Expanding Affordable Rental Housing Opportunities.

  • Risk-Sharing Pilots for Small Multifamily and Single-Family Rental. Housing policy should place greater emphasis on the small rental property inventory, much of which is inhabited by Seniors in our central cities. This inventory provides the majority of affordable rental housing opportunities in this country. FHA risk-sharing pilots could increase lender and secondary market participation and advance understanding about the financing needs of this stock.

  • Simplify Subsidy Layering. Affordable Seniors housing developments often require multiple partners and subsidy sources. These structures add complexity and cost. At the same time, other rules inhibit the provision of both debt and equity resources by the same investor in tax credit properties.
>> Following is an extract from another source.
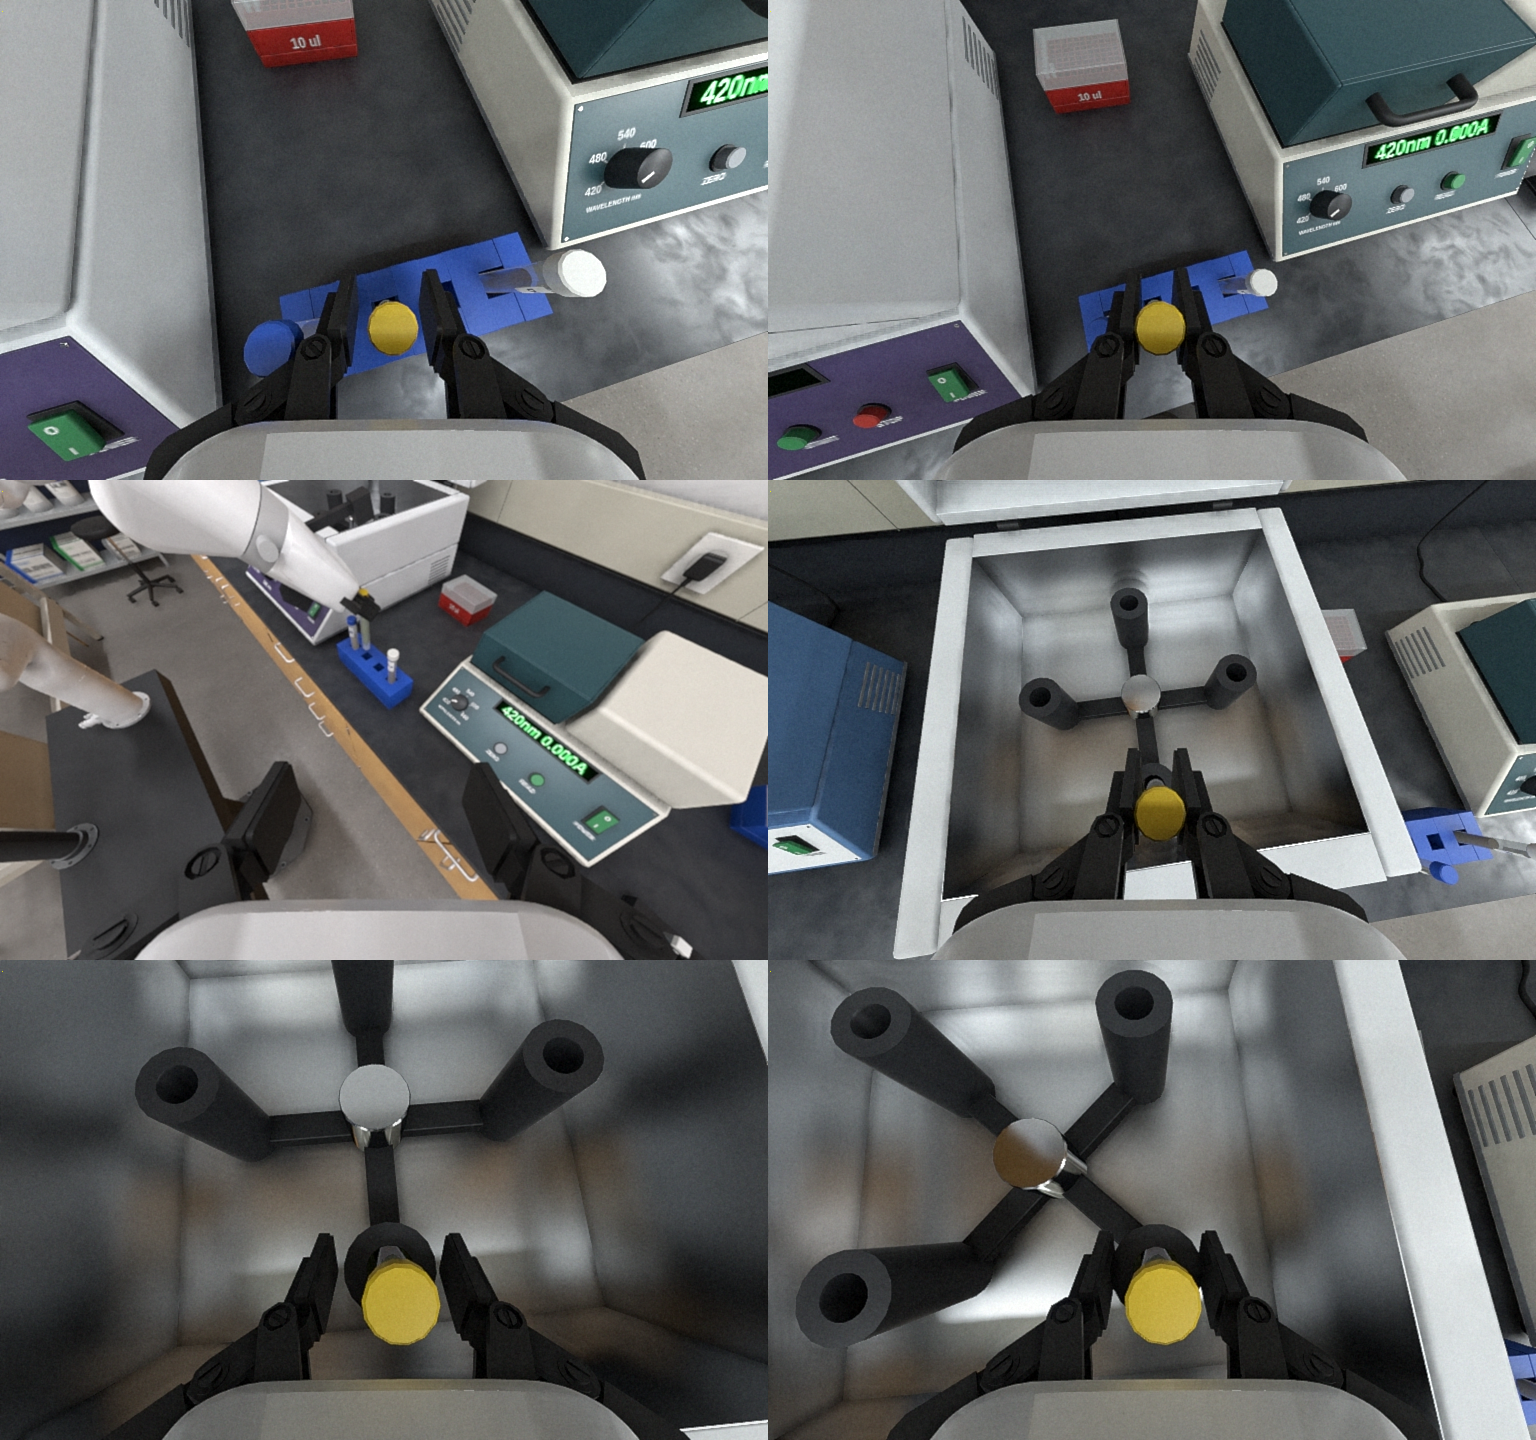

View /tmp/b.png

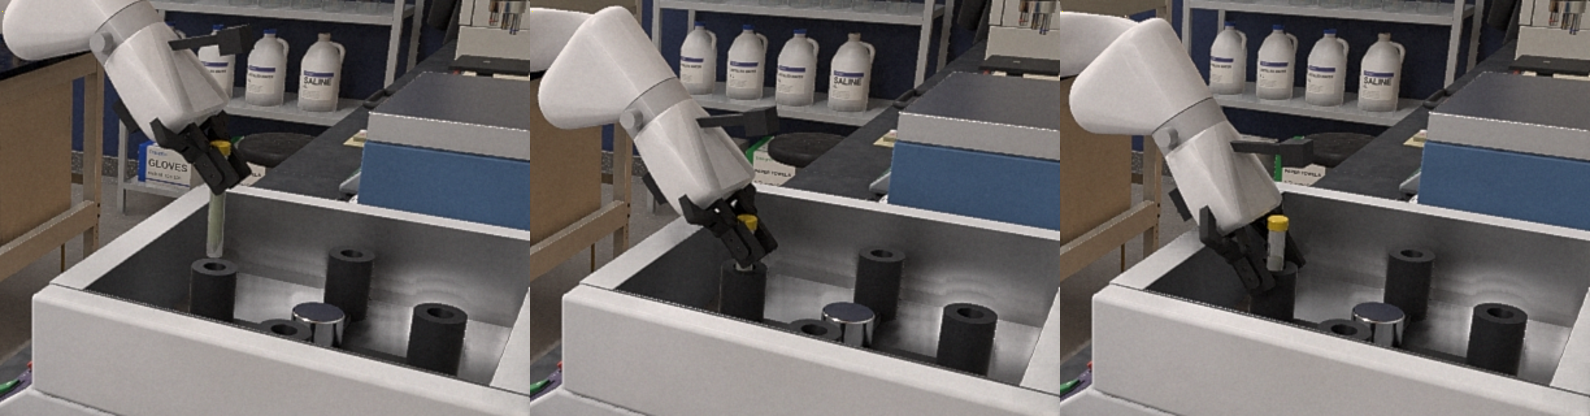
The Commission could greatly enhance efficiencies in affordable Seniors housing production by focusing on ways to improve the ability of different subsidy programs to work together.

  • Section 236 and Risk-Sharing. HUD policies that prohibit the combination of its multifamily risk-sharing program and Section 236 properties undermine opportunities to preserve some of the older affordable housing stock which house large numbers of Seniors.

  • Tax Credit Property Transfers. The IRS requires an LIHTC property owner to purchase an insurance company bond at a significant premium to cover the compliance risk for the remainder of the 15-year term when the existing owner transfers the LIHTC property to a new owner. Eliminating the bonding requirement could allow some current owners to self-insure and save transaction costs.

  • Better Market Information. The public sector could greatly improve market efficiency and market participation in affordable Senior housing lending and investment by collecting and disseminating aggregated key statistics on multifamily markets.

V.  Conclusions

This letter has suggested a policy framework and a series of policy proposals to further the national housing goal of providing decent, safe, and affordable homes for Seniors. Fannie Mae hopes that this letter has provided useful policy ideas and insights that will help shape the Seniors Commission's work. Our employees are also available to provide you with their insights and expertise.

As the country continues to make progress toward our national housing goals, the remaining housing needs become more complicated and intractable. Solving these problems will require public resources. At the same time, the private sector can bring expertise, additional resources, and operational efficiencies to bear in helping to tackle these housing problems. The best policy environment includes one where the public sector continues to build on effective partnerships with the for-profit and the not-for-profit communities. A strong, effective public sector role in the provision of resources, in sharing risks, and in lowering the costs of regulations is essential for success.

The task you have before you is daunting. We hope that the discussion and recommendations in this document add value to your deliberations and provide you with practical and pragmatic advice. Fannie Mae stands ready to assist you in your task in any way we can.